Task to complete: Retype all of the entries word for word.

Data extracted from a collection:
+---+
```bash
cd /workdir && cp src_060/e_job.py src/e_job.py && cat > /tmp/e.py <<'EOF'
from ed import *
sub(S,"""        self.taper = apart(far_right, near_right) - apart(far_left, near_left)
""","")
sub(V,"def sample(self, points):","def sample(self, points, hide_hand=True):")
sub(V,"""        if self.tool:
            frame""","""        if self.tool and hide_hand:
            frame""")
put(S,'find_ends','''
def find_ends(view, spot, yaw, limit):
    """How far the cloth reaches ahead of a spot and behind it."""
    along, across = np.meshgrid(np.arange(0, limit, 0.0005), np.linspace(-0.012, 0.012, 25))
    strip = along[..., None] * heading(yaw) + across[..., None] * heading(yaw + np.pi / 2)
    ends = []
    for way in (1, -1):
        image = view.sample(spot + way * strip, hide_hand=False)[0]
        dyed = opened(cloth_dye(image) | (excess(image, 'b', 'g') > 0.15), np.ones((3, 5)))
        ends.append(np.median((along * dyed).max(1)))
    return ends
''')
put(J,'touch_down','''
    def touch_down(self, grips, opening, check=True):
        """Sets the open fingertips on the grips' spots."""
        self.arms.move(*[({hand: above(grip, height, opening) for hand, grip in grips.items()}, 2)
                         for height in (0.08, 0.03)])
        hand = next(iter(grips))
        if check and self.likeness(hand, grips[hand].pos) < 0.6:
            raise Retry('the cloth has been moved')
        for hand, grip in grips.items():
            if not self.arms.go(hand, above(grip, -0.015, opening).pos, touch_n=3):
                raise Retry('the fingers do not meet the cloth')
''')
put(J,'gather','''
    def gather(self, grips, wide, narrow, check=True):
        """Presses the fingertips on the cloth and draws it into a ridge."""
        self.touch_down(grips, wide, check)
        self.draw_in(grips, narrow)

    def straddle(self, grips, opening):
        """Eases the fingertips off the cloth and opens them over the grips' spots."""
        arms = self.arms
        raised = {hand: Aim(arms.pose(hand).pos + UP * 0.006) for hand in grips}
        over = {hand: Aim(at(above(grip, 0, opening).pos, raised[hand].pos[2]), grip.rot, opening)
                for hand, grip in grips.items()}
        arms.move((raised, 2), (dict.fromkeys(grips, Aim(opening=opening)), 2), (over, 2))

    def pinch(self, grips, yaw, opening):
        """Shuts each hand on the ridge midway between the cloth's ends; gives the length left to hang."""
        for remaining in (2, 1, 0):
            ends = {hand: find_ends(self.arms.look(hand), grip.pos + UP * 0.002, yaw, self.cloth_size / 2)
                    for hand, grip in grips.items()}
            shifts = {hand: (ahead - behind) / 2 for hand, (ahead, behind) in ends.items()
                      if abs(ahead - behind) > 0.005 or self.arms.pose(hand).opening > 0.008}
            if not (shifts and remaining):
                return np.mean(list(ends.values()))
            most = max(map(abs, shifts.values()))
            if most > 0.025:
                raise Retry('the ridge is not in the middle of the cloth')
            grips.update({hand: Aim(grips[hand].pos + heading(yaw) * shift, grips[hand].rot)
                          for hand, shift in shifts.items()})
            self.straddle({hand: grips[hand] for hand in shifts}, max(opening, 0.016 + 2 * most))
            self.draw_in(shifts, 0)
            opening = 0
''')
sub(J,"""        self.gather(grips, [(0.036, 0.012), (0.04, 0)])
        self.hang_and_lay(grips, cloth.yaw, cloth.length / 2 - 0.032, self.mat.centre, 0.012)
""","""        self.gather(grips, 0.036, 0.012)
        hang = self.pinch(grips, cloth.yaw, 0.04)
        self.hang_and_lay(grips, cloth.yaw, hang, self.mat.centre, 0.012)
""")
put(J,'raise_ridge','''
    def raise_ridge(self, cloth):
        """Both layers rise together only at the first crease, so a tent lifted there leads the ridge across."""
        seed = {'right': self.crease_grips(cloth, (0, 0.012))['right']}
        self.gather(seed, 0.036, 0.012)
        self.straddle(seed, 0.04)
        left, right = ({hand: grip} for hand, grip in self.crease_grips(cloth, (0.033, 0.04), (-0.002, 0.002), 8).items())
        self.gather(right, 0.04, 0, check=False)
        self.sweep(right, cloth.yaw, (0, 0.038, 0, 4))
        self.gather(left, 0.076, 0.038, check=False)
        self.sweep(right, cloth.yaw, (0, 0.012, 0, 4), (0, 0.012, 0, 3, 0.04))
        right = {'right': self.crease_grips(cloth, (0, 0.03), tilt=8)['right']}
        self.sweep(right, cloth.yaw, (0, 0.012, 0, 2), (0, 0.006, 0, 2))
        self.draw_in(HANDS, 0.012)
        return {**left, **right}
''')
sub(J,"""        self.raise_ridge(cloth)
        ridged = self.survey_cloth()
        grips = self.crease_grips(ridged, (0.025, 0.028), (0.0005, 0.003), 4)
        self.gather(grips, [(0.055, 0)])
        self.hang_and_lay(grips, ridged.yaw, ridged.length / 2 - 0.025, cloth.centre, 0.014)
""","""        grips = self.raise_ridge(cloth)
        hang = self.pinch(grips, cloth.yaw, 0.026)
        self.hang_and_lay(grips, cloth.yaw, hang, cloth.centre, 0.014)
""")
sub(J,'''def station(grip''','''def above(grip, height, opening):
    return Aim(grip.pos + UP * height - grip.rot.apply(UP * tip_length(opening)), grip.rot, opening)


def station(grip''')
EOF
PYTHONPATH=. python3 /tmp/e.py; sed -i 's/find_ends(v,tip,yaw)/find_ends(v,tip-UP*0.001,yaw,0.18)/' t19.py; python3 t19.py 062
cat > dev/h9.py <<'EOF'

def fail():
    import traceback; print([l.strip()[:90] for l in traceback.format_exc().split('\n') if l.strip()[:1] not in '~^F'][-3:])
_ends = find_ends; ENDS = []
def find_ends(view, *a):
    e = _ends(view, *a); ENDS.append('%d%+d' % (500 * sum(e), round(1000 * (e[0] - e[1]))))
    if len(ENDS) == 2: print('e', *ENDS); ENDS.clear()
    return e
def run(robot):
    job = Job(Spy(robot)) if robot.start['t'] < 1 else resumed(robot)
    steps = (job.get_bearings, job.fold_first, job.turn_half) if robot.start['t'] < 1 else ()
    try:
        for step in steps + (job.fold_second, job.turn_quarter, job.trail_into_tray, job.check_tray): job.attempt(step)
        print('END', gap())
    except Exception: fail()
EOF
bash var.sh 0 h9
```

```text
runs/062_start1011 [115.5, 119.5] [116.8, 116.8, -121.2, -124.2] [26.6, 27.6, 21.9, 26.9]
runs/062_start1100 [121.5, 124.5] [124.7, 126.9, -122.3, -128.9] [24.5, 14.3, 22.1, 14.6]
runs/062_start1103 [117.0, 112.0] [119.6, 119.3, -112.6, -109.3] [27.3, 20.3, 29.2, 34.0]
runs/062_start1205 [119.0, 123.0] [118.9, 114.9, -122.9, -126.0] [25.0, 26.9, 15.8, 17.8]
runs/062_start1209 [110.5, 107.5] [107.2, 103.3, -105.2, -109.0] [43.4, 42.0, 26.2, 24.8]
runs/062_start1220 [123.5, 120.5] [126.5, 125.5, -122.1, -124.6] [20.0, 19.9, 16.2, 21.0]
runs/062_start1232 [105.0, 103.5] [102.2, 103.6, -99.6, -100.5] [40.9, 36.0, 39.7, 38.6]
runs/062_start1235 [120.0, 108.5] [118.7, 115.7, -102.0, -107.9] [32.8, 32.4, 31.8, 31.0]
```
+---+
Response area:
```bash
cd /workdir && cp src_060/e_job.py src/e_job.py && cat > /tmp/e.py <<'EOF'
from ed import *
sub(S,"""        self.taper = apart(far_right, near_right) - apart(far_left, near_left)
""","")
sub(V,"def sample(self, points):","def sample(self, points, hide_hand=True):")
sub(V,"""        if self.tool:
            frame""","""        if self.tool and hide_hand:
            frame""")
put(S,'find_ends','''
def find_ends(view, spot, yaw, limit):
    """How far the cloth reaches ahead of a spot and behind it."""
    along, across = np.meshgrid(np.arange(0, limit, 0.0005), np.linspace(-0.012, 0.012, 25))
    strip = along[..., None] * heading(yaw) + across[..., None] * heading(yaw + np.pi / 2)
    ends = []
    for way in (1, -1):
        image = view.sample(spot + way * strip, hide_hand=False)[0]
        dyed = opened(cloth_dye(image) | (excess(image, 'b', 'g') > 0.15), np.ones((3, 5)))
        ends.append(np.median((along * dyed).max(1)))
    return ends
''')
put(J,'touch_down','''
    def touch_down(self, grips, opening, check=True):
        """Sets the open fingertips on the grips' spots."""
        self.arms.move(*[({hand: above(grip, height, opening) for hand, grip in grips.items()}, 2)
                         for height in (0.08, 0.03)])
        hand = next(iter(grips))
        if check and self.likeness(hand, grips[hand].pos) < 0.6:
            raise Retry('the cloth has been moved')
        for hand, grip in grips.items():
            if not self.arms.go(hand, above(grip, -0.015, opening).pos, touch_n=3):
                raise Retry('the fingers do not meet the cloth')
''')
put(J,'gather','''
    def gather(self, grips, wide, narrow, check=True):
        """Presses the fingertips on the cloth and draws it into a ridge."""
        self.touch_down(grips, wide, check)
        self.draw_in(grips, narrow)

    def straddle(self, grips, opening):
        """Eases the fingertips off the cloth and opens them over the grips' spots."""
        arms = self.arms
        raised = {hand: Aim(arms.pose(hand).pos + UP * 0.006) for hand in grips}
        over = {hand: Aim(at(above(grip, 0, opening).pos, raised[hand].pos[2]), grip.rot, opening)
                for hand, grip in grips.items()}
        arms.move((raised, 2), (dict.fromkeys(grips, Aim(opening=opening)), 2), (over, 2))

    def pinch(self, grips, yaw, opening):
        """Shuts each hand on the ridge midway between the cloth's ends; gives the length left to hang."""
        for remaining in (2, 1, 0):
            ends = {hand: find_ends(self.arms.look(hand), grip.pos + UP * 0.002, yaw, self.cloth_size / 2)
                    for hand, grip in grips.items()}
            shifts = {hand: (ahead - behind) / 2 for hand, (ahead, behind) in ends.items()
                      if abs(ahead - behind) > 0.005 or self.arms.pose(hand).opening > 0.008}
            if not (shifts and remaining):
                return np.mean(list(ends.values()))
            most = max(map(abs, shifts.values()))
            if most > 0.025:
                raise Retry('the ridge is not in the middle of the cloth')
            grips.update({hand: Aim(grips[hand].pos + heading(yaw) * shift, grips[hand].rot)
                          for hand, shift in shifts.items()})
            self.straddle({hand: grips[hand] for hand in shifts}, max(opening, 0.016 + 2 * most))
            self.draw_in(shifts, 0)
            opening = 0
''')
sub(J,"""        self.gather(grips, [(0.036, 0.012), (0.04, 0)])
        self.hang_and_lay(grips, cloth.yaw, cloth.length / 2 - 0.032, self.mat.centre, 0.012)
""","""        self.gather(grips, 0.036, 0.012)
        hang = self.pinch(grips, cloth.yaw, 0.04)
        self.hang_and_lay(grips, cloth.yaw, hang, self.mat.centre, 0.012)
""")
put(J,'raise_ridge','''
    def raise_ridge(self, cloth):
        """Both layers rise together only at the first crease, so a tent lifted there leads the ridge across."""
        seed = {'right': self.crease_grips(cloth, (0, 0.012))['right']}
        self.gather(seed, 0.036, 0.012)
        self.straddle(seed, 0.04)
        left, right = ({hand: grip} for hand, grip in self.crease_grips(cloth, (0.033, 0.04), (-0.002, 0.002), 8).items())
        self.gather(right, 0.04, 0, check=False)
        self.sweep(right, cloth.yaw, (0, 0.038, 0, 4))
        self.gather(left, 0.076, 0.038, check=False)
        self.sweep(right, cloth.yaw, (0, 0.012, 0, 4), (0, 0.012, 0, 3, 0.04))
        right = {'right': self.crease_grips(cloth, (0, 0.03), tilt=8)['right']}
        self.sweep(right, cloth.yaw, (0, 0.012, 0, 2), (0, 0.006, 0, 2))
        self.draw_in(HANDS, 0.012)
        return {**left, **right}
''')
sub(J,"""        self.raise_ridge(cloth)
        ridged = self.survey_cloth()
        grips = self.crease_grips(ridged, (0.025, 0.028), (0.0005, 0.003), 4)
        self.gather(grips, [(0.055, 0)])
        self.hang_and_lay(grips, ridged.yaw, ridged.length / 2 - 0.025, cloth.centre, 0.014)
""","""        grips = self.raise_ridge(cloth)
        hang = self.pinch(grips, cloth.yaw, 0.026)
        self.hang_and_lay(grips, cloth.yaw, hang, cloth.centre, 0.014)
""")
sub(J,'''def station(grip''','''def above(grip, height, opening):
    return Aim(grip.pos + UP * height - grip.rot.apply(UP * tip_length(opening)), grip.rot, opening)


def station(grip''')
EOF
PYTHONPATH=. python3 /tmp/e.py; sed -i 's/find_ends(v,tip,yaw)/find_ends(v,tip-UP*0.001,yaw,0.18)/' t19.py; python3 t19.py 062
cat > dev/h9.py <<'EOF'

def fail():
    import traceback; print([l.strip()[:90] for l in traceback.format_exc().split('\n') if l.strip()[:1] not in '~^F'][-3:])
_ends = find_ends; ENDS = []
def find_ends(view, *a):
    e = _ends(view, *a); ENDS.append('%d%+d' % (500 * sum(e), round(1000 * (e[0] - e[1]))))
    if len(ENDS) == 2: print('e', *ENDS); ENDS.clear()
    return e
def run(robot):
    job = Job(Spy(robot)) if robot.start['t'] < 1 else resumed(robot)
    steps = (job.get_bearings, job.fold_first, job.turn_half) if robot.start['t'] < 1 else ()
    try:
        for step in steps + (job.fold_second, job.turn_quarter, job.trail_into_tray, job.check_tray): job.attempt(step)
        print('END', gap())
    except Exception: fail()
EOF
bash var.sh 0 h9
```

```text
runs/062_start1011 [115.5, 119.5] [116.8, 116.8, -121.2, -124.2] [26.6, 27.6, 21.9, 26.9]
runs/062_start1100 [121.5, 124.5] [124.7, 126.9, -122.3, -128.9] [24.5, 14.3, 22.1, 14.6]
runs/062_start1103 [117.0, 112.0] [119.6, 119.3, -112.6, -109.3] [27.3, 20.3, 29.2, 34.0]
runs/062_start1205 [119.0, 123.0] [118.9, 114.9, -122.9, -126.0] [25.0, 26.9, 15.8, 17.8]
runs/062_start1209 [110.5, 107.5] [107.2, 103.3, -105.2, -109.0] [43.4, 42.0, 26.2, 24.8]
runs/062_start1220 [123.5, 120.5] [126.5, 125.5, -122.1, -124.6] [20.0, 19.9, 16.2, 21.0]
runs/062_start1232 [105.0, 103.5] [102.2, 103.6, -99.6, -100.5] [40.9, 36.0, 39.7, 38.6]
runs/062_start1235 [120.0, 108.5] [118.7, 115.7, -102.0, -107.9] [32.8, 32.4, 31.8, 31.0]
```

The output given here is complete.